- First tankōbon volume cover

彼女の友達
- Written by: Jura
- Published by: Kodansha
- Imprint: Young Magazine KC
- Magazine: YanMaga Web
- Original run: May 21, 2021 – present
- Volumes: 7
- Directed by: Takashi Andō
- Written by: Gokō Shiraki
- Studio: Quad
- Original network: Tokyo MX, BS11 (censored)
- Original run: October 5, 2026 – scheduled
- Anime and manga portal

= Kanojo no Tomodachi =

Japanese manga series

 (彼女の友達, Kanojo no Tomodachi) is a Japanese manga series written and illustrated by Jura. It began serialization on Kodansha's YanMaga Web online service in May 2021, with seven volumes published as of July 2026. An anime television series adaptation produced by Quad is set to premiere in October 2026.

==Plot==
The series follows Takeru Hidaka, a high school student who is currently in a relationship with his classmate Kaori Koga. One day, Tomoko Yoshioka, Kaori's best friend, invites herself to join the two during their karaoke date. During the date, Tomoko starts seducing Takeru, asking him to start a relationship with her. Despite Takeru's initial hesitation, claiming his loyalty to Kaori, he finds her too attractive and reluctantly starts cheating on Kaori with her.

==Characters==
- Takeru Hidaka (日髙 タケル, Hidaka Takeru)

Kaori's classmate and boyfriend, he is a high school student who wears glasses. He is planning to enter medical school after graduation.
- Kaori Koga (古河 カオリ, Koga Kaori)

Takeru's classmate and girlfriend. The two began dating after she confessed to him, but in reality, Takeru had always been more interested in Tomoko.
- Tomoko Yoshioka (吉岡 トモコ, Yoshioka Tomoko)

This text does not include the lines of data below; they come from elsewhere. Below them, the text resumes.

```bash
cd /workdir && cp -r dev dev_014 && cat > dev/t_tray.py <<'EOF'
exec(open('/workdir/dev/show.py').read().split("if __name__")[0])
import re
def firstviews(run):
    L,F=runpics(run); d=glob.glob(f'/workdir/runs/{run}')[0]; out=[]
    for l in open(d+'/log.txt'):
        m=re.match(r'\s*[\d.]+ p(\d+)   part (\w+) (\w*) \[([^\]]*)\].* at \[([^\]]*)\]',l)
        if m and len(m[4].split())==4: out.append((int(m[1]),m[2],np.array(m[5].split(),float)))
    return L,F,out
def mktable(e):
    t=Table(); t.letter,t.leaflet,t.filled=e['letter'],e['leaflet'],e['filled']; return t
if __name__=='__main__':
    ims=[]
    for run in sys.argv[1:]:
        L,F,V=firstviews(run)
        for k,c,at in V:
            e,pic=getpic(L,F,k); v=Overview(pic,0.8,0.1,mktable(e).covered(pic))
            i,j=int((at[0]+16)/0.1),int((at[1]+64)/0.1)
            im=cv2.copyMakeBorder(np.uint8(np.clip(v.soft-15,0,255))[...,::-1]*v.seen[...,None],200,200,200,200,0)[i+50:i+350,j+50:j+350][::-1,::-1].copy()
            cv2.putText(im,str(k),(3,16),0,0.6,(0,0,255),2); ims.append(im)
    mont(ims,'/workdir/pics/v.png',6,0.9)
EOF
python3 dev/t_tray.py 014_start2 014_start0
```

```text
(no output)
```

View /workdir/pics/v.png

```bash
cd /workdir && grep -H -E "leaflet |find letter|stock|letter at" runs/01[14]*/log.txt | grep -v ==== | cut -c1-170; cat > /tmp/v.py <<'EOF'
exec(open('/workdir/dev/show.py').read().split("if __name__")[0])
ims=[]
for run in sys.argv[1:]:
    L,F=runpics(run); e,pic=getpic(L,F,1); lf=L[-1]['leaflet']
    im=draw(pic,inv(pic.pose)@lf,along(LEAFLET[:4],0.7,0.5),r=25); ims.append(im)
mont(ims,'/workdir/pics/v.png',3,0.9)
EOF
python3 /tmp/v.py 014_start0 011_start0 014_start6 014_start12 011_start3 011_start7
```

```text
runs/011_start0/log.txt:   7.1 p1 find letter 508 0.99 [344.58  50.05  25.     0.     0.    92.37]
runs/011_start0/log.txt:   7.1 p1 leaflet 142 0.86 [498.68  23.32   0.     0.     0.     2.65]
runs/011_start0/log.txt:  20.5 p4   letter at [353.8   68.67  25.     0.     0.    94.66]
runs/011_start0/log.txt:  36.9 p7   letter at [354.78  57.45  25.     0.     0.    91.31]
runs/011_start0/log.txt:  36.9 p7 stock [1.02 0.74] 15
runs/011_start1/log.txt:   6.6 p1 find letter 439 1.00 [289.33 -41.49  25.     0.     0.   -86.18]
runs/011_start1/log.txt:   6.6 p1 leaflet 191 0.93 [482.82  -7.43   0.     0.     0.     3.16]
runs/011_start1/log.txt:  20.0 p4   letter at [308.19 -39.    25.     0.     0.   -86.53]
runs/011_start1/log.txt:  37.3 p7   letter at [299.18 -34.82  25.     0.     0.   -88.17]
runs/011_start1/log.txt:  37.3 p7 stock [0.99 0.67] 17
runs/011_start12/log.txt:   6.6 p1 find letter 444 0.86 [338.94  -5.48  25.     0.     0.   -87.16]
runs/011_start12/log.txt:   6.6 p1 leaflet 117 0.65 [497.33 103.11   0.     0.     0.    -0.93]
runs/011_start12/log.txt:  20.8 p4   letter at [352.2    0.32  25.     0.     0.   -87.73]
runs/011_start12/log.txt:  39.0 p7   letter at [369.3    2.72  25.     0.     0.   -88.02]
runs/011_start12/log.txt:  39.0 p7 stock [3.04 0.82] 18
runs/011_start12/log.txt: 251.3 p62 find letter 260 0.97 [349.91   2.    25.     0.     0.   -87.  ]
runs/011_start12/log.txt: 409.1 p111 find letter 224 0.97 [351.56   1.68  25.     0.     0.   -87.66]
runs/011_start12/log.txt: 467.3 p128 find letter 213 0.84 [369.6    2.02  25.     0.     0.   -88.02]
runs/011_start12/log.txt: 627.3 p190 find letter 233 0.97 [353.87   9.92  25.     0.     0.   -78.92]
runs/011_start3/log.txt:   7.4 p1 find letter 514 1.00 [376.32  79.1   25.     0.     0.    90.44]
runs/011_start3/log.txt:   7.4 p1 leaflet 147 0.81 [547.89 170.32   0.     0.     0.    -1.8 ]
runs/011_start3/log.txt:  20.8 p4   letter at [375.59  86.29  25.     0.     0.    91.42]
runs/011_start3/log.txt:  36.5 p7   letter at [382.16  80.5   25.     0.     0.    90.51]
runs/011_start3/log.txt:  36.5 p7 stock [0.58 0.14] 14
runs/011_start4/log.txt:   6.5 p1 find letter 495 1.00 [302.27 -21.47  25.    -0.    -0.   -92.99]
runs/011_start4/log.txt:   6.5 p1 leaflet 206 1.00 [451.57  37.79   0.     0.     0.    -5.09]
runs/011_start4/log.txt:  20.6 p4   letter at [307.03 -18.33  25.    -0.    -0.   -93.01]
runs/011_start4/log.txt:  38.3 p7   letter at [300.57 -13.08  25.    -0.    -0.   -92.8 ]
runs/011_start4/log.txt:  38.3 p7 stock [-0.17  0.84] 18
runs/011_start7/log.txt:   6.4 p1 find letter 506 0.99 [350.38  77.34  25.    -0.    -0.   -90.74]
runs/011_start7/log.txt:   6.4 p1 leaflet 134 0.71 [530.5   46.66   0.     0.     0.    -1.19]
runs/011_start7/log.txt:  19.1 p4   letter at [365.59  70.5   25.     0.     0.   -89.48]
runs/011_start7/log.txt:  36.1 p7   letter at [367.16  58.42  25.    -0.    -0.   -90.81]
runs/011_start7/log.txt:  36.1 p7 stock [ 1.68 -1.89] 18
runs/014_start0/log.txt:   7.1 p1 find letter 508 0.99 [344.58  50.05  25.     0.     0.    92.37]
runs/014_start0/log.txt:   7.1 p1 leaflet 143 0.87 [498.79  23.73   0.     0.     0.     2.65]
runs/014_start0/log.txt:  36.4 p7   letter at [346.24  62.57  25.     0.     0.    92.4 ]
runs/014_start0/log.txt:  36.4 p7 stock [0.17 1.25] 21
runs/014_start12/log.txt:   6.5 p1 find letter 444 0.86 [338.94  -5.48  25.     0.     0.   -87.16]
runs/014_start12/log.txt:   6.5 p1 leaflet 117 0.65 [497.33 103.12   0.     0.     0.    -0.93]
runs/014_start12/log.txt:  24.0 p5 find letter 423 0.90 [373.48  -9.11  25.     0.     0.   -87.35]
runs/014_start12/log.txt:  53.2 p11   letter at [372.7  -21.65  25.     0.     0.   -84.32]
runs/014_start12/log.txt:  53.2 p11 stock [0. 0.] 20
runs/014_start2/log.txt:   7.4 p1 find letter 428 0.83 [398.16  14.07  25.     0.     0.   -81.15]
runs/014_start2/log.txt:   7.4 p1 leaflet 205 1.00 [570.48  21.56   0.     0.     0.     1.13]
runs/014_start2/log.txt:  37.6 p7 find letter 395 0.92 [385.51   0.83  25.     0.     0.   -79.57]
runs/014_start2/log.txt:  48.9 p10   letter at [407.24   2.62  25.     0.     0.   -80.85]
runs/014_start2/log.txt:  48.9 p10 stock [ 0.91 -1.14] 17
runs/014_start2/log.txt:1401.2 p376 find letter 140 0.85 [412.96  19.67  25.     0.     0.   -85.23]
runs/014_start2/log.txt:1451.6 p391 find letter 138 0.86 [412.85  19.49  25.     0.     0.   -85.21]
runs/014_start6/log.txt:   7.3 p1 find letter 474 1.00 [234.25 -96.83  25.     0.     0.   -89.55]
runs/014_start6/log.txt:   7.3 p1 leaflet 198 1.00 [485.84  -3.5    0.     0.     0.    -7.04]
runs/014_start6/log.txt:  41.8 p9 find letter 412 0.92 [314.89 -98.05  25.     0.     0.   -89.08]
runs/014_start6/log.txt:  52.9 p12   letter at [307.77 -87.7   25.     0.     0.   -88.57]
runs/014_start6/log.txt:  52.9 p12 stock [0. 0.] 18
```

Takeru and Kaori's classmate, and Kaori's best friend. Takeru often glanced at her in school but had been unable to make a move on her at first. After the karaoke date, he starts a secret relationship with her.
- Miyuki (ミユキ)

- Kaori's mother (カオリの母, Kaori no Haha)

==Media==
===Manga===
The series is written and illustrated by Jura, a manga artist who was previously noted for their adult doujin works. It began serialization on Kodansha's YanMaga Web service on May 21, 2021; the series is also serialized on the Comic Days and Magazine Pocket services. The first tankōbon volume was released on January 20, 2022. Gravure model Shiro Seyama cosplayed as Tomoko Yoshioka in Weekly Young Magazine to promote the volume's release. Seven volumes have been released as of July 17, 2026. A special full-color volume featuring selected chapters was released on November 20, 2024.

| No. | Release date | ISBN |
|---|---|---|
| 1 | January 20, 2022 | 978-4-06-520467-2 |
| 2 | September 20, 2022 | 978-4-06-521342-1 |
| 3 | June 20, 2023 | 978-4-06-522292-8 |
| 4 | February 20, 2024 | 978-4-06-534680-8 |
| 5 | November 20, 2024 | 978-4-06-537475-7 |
| FC | November 20, 2024 | 978-4-06-538167-0 |
| 6 | October 20, 2025 | 978-4-06-540538-3 |
| 7 | July 17, 2026 | 978-4-06-543810-7 |

===Anime===
An anime television series adaptation produced under WWWave Corporation's Deregula anime label was announced on May 6, 2026. It will be produced by Quad and directed by Takashi Andō, with series composition handled by Gokō Shiraki, and characters designed by Ryūji Iwata. The series is set to premiere on October 5, 2026, on Tokyo MX and BS11, with the AnimeFesta service exclusively streaming the anime's complete Deregula uncensored version. The opening theme song is "Gingira" (ギンギラ), performed by Airots, and the ending theme song is "False Love", performed by Ceui.

==Reception==
Following the release of the first volume, it was reported that reception was so positive that a reprint was quickly ordered. It was reported in November 2024 that the series had over 800,000 copies in circulation.